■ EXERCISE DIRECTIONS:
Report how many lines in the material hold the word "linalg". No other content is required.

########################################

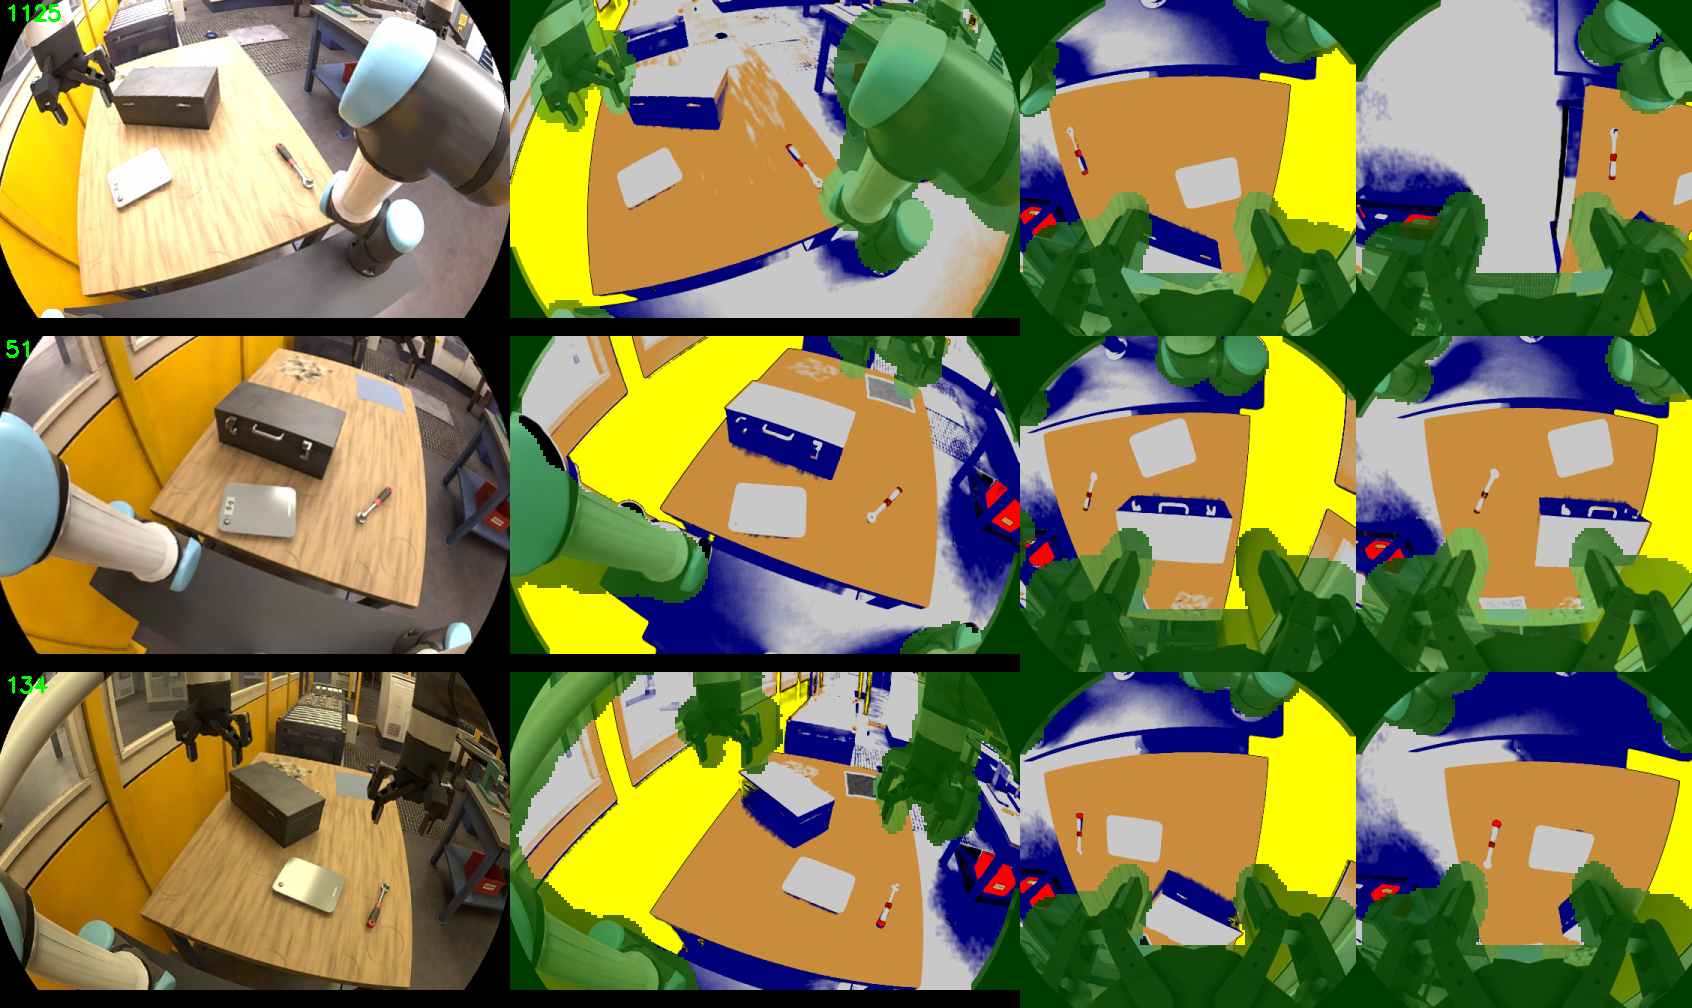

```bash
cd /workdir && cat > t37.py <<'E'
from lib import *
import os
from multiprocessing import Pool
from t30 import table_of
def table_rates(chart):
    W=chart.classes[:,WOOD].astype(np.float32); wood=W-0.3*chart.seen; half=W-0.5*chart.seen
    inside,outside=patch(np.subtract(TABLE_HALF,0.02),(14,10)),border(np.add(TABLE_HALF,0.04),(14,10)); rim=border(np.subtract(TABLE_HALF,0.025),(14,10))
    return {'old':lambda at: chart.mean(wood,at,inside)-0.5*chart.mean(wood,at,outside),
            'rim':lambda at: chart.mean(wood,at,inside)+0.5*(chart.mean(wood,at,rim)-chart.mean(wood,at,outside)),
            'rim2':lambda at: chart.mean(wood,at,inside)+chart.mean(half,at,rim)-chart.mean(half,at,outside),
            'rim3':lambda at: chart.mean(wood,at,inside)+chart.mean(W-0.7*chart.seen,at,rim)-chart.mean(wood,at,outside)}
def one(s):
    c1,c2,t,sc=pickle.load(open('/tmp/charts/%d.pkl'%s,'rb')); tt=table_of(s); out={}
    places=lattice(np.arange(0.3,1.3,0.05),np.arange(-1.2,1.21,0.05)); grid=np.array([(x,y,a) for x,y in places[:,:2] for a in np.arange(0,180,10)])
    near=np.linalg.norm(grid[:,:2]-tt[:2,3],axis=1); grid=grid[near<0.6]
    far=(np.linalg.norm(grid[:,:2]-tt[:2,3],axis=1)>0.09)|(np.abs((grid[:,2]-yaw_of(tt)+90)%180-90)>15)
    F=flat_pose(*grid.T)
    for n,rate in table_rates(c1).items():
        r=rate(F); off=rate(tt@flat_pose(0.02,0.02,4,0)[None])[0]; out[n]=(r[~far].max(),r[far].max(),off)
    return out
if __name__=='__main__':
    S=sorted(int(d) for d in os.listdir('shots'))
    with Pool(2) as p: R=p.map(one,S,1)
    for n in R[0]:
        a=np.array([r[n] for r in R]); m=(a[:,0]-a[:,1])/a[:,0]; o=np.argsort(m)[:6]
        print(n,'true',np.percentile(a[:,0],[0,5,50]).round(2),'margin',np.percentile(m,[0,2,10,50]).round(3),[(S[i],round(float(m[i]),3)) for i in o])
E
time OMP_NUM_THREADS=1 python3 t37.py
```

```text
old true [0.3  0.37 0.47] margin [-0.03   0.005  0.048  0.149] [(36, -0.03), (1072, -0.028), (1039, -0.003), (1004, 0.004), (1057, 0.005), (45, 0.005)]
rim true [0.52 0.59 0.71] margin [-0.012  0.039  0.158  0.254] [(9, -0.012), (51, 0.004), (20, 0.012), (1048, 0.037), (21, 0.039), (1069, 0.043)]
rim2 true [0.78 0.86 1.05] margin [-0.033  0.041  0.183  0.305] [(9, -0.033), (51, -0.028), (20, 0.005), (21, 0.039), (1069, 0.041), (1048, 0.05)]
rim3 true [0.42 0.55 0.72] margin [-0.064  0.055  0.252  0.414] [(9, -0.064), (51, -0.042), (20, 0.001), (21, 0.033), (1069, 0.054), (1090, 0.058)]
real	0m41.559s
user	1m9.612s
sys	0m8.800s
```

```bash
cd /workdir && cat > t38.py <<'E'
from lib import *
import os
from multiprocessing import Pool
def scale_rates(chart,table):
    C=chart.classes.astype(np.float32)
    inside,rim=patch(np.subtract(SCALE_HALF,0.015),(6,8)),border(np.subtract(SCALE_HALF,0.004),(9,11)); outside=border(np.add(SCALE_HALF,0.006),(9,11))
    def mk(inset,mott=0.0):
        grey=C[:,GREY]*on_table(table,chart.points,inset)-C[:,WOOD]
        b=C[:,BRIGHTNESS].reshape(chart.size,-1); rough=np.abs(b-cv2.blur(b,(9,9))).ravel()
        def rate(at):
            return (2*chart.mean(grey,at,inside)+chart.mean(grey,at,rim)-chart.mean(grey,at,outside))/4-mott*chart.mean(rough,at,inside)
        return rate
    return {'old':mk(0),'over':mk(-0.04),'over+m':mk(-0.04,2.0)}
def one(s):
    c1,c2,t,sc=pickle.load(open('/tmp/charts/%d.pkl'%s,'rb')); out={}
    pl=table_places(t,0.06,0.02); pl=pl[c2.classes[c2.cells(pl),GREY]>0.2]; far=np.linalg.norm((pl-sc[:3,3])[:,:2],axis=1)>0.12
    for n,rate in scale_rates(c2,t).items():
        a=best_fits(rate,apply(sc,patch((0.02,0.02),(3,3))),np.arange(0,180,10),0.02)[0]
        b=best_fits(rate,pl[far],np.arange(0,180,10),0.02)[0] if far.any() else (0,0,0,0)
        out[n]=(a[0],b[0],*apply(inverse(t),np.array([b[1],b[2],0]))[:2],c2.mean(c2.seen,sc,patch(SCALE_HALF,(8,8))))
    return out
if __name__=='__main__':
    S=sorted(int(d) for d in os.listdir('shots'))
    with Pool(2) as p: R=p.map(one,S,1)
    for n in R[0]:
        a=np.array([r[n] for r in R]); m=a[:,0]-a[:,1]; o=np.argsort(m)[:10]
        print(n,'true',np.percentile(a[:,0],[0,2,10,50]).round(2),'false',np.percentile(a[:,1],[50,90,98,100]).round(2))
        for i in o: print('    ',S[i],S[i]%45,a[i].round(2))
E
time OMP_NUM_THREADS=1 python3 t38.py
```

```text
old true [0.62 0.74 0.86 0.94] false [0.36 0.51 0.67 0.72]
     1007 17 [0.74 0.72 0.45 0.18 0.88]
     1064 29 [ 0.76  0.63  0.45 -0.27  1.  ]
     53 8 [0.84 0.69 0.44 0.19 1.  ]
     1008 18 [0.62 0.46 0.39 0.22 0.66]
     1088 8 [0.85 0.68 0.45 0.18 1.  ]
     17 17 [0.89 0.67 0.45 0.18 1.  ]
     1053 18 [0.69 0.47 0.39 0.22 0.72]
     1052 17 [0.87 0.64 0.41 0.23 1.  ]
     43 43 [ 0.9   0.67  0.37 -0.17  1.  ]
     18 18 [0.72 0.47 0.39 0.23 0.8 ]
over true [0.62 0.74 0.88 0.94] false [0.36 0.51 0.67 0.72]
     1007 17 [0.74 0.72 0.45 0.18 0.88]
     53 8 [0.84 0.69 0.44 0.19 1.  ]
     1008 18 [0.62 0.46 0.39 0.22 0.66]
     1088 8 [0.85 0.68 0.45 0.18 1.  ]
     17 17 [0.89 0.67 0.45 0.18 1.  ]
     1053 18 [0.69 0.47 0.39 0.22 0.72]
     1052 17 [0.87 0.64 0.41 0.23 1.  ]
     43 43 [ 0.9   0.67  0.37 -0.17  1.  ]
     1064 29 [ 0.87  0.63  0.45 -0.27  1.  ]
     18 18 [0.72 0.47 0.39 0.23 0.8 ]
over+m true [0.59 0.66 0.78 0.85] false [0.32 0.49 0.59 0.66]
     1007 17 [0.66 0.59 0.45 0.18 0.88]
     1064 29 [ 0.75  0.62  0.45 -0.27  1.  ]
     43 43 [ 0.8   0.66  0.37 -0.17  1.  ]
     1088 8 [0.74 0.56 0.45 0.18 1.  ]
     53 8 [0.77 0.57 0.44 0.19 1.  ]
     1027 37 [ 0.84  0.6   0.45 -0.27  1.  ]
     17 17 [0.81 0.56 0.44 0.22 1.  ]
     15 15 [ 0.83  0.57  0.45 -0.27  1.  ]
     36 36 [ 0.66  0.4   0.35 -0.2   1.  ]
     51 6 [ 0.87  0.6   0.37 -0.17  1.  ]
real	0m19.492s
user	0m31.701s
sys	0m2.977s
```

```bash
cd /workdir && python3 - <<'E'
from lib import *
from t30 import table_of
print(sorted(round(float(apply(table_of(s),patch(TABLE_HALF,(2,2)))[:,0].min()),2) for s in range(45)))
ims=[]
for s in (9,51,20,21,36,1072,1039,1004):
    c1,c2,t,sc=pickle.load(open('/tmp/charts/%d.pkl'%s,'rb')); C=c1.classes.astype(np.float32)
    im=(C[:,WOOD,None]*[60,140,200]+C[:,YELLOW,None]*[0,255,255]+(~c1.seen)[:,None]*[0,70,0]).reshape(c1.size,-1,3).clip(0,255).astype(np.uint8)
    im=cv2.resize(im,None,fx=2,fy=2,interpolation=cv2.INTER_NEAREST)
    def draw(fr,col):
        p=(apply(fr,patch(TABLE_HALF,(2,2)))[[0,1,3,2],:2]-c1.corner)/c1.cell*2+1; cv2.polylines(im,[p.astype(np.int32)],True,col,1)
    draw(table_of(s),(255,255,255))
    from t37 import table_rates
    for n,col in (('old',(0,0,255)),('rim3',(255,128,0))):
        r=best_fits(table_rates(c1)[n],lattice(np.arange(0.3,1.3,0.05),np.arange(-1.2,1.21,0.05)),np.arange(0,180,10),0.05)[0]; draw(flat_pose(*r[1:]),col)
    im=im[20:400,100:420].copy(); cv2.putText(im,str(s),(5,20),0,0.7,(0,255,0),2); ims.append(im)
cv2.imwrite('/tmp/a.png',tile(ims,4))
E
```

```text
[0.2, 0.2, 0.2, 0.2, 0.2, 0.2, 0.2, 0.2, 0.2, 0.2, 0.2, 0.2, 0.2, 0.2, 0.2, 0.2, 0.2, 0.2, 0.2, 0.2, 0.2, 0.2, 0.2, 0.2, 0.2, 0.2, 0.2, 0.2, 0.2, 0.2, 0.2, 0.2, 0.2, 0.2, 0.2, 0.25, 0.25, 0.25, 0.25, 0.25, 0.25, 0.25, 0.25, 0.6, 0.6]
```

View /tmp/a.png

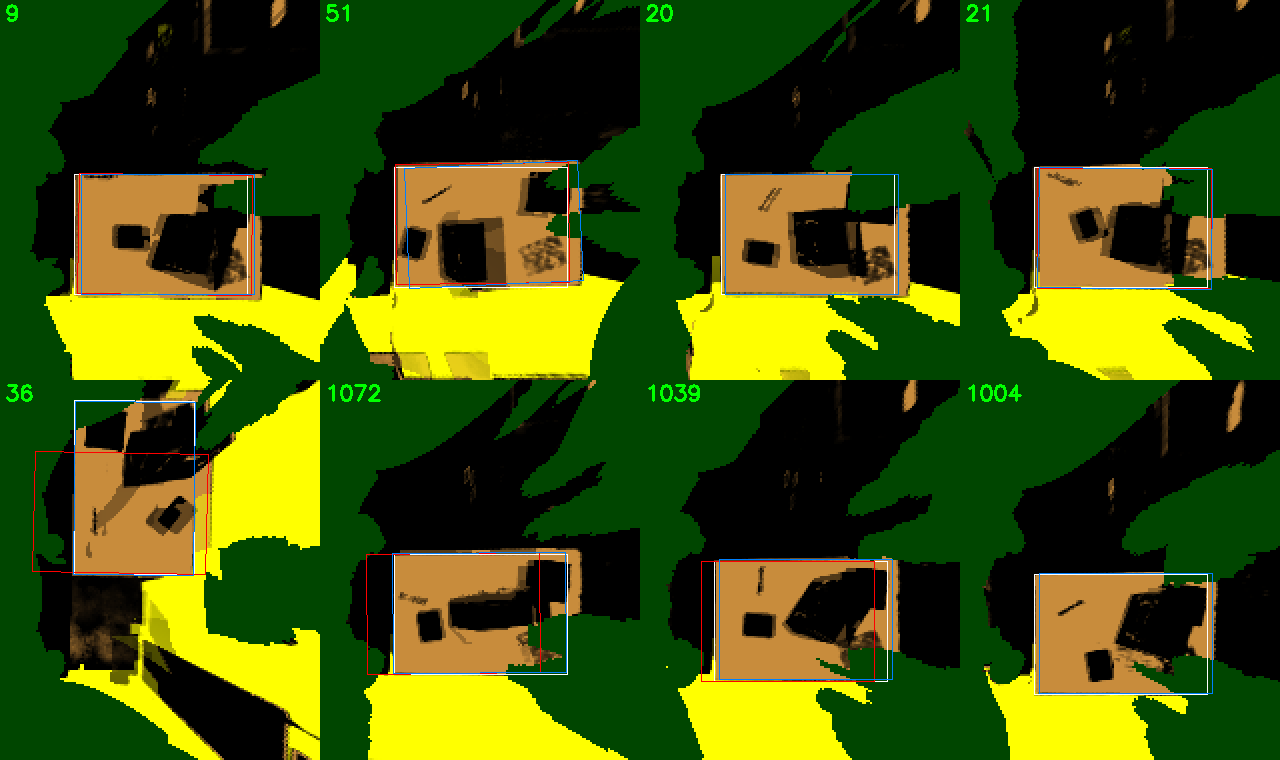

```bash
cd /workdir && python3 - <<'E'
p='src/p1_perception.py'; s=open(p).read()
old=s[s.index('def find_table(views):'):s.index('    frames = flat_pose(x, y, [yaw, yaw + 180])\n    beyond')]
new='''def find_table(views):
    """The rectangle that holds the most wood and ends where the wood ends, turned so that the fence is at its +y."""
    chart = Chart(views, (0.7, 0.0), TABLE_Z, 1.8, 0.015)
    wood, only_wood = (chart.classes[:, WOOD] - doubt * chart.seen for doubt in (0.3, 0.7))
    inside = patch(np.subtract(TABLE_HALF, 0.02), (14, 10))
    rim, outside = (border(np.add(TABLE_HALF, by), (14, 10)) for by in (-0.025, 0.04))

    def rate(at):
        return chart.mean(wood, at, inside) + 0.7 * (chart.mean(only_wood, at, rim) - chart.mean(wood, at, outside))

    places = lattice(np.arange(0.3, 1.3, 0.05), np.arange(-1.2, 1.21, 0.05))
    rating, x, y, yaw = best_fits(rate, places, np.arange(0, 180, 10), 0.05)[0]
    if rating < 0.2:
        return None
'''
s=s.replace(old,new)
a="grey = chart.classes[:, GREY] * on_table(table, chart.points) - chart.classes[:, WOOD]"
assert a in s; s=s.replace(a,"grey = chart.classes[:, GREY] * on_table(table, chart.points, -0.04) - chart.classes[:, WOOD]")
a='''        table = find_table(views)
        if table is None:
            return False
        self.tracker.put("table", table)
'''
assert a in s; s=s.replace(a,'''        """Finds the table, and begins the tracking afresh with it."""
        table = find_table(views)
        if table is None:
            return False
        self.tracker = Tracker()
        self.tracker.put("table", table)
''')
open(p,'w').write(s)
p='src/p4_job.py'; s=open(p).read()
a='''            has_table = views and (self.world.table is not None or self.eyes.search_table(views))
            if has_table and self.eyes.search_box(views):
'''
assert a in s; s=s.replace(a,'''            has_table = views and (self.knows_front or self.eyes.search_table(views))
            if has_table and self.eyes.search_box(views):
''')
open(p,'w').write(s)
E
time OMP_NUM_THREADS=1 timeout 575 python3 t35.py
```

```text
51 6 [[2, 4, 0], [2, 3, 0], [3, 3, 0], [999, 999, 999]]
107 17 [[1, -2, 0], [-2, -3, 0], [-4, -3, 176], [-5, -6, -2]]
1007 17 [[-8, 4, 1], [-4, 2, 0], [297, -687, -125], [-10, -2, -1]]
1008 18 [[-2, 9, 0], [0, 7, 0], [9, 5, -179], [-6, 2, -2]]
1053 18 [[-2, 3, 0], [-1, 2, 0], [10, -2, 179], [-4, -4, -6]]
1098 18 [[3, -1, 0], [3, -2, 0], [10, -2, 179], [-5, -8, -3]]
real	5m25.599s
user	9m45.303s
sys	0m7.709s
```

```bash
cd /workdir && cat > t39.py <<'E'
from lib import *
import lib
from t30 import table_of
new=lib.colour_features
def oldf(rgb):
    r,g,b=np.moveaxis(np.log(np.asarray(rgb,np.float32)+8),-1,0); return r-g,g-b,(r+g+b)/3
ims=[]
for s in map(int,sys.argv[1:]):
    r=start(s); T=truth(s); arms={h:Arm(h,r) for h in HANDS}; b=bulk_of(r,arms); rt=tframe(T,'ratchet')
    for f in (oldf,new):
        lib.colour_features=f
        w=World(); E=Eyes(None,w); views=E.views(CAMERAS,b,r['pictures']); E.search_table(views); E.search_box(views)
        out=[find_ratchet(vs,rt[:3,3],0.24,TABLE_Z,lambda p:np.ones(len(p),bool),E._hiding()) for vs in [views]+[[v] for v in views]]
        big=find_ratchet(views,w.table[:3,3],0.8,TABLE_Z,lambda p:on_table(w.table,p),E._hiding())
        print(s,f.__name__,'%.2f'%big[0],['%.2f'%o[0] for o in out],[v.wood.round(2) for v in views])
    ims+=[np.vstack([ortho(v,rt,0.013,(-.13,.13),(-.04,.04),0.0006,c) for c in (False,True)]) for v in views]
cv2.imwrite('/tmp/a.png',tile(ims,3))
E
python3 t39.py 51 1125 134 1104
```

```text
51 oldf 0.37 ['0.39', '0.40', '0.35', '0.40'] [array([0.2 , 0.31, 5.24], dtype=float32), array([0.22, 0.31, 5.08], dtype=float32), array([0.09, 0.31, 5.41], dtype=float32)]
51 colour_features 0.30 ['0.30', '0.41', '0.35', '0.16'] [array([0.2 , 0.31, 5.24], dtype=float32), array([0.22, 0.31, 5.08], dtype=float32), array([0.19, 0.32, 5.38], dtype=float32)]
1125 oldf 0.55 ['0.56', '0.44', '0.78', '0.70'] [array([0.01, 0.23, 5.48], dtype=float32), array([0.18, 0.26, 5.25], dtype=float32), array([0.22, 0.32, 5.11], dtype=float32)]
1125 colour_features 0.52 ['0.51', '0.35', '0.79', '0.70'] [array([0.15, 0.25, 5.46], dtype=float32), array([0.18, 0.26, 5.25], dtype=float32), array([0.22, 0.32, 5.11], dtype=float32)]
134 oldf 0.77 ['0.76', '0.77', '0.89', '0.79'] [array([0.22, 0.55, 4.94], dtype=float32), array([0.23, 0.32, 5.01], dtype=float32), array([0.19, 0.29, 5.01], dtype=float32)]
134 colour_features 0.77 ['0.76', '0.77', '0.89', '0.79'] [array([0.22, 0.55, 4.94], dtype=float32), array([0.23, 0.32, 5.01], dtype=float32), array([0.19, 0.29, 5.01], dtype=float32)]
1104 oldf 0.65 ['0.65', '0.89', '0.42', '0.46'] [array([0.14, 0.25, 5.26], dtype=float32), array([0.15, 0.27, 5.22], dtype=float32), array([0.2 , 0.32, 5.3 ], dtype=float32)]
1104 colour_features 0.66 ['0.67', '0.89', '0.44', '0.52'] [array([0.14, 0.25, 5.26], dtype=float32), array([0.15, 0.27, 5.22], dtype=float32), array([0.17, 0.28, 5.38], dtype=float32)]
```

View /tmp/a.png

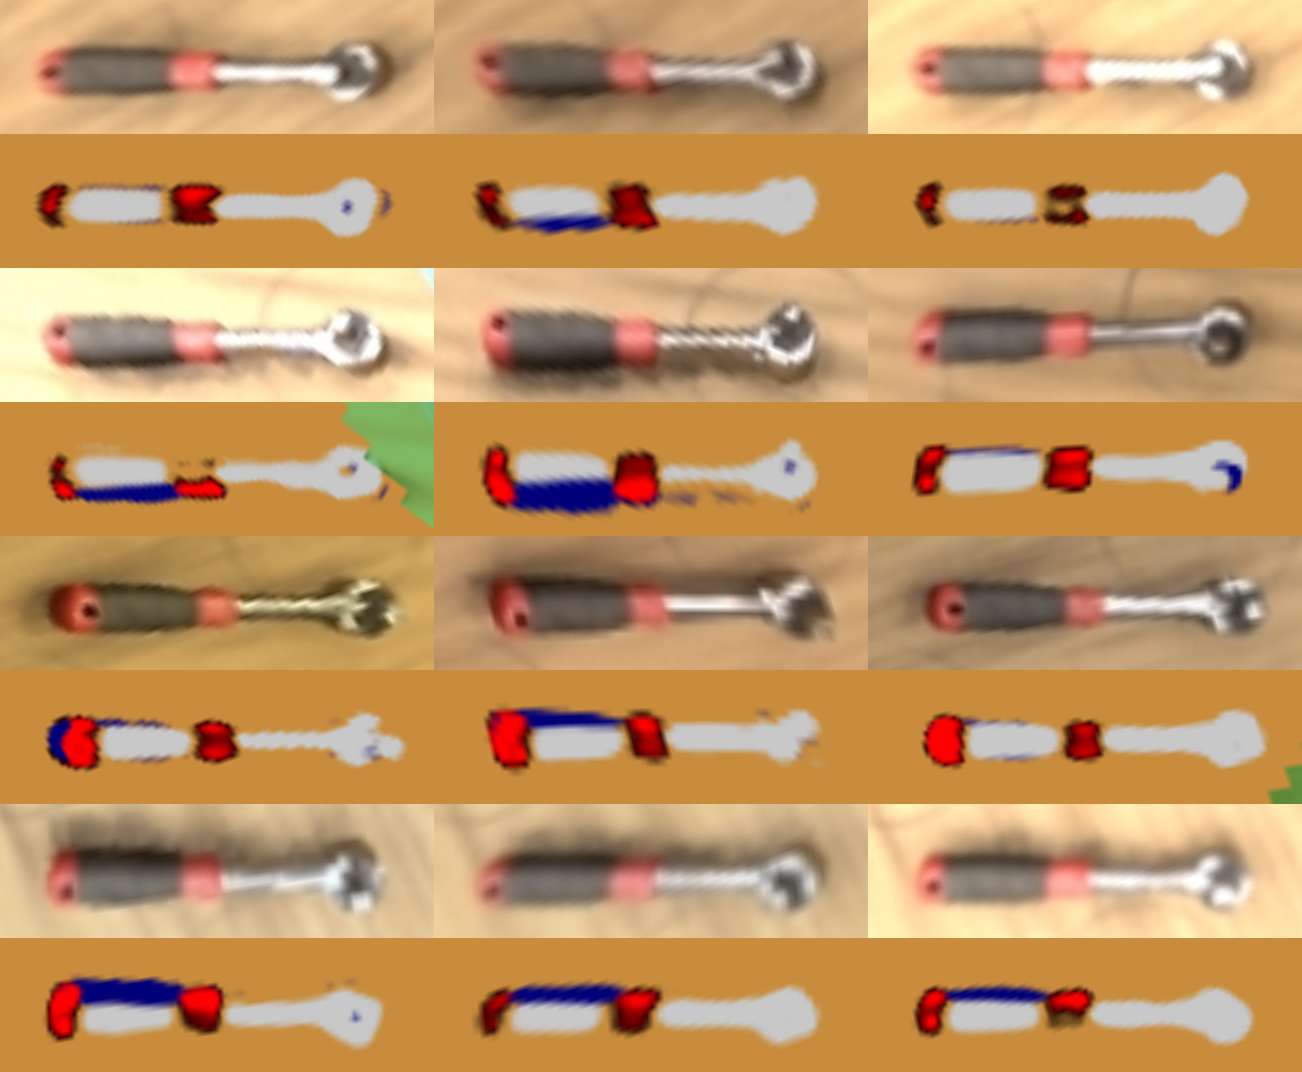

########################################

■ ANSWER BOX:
3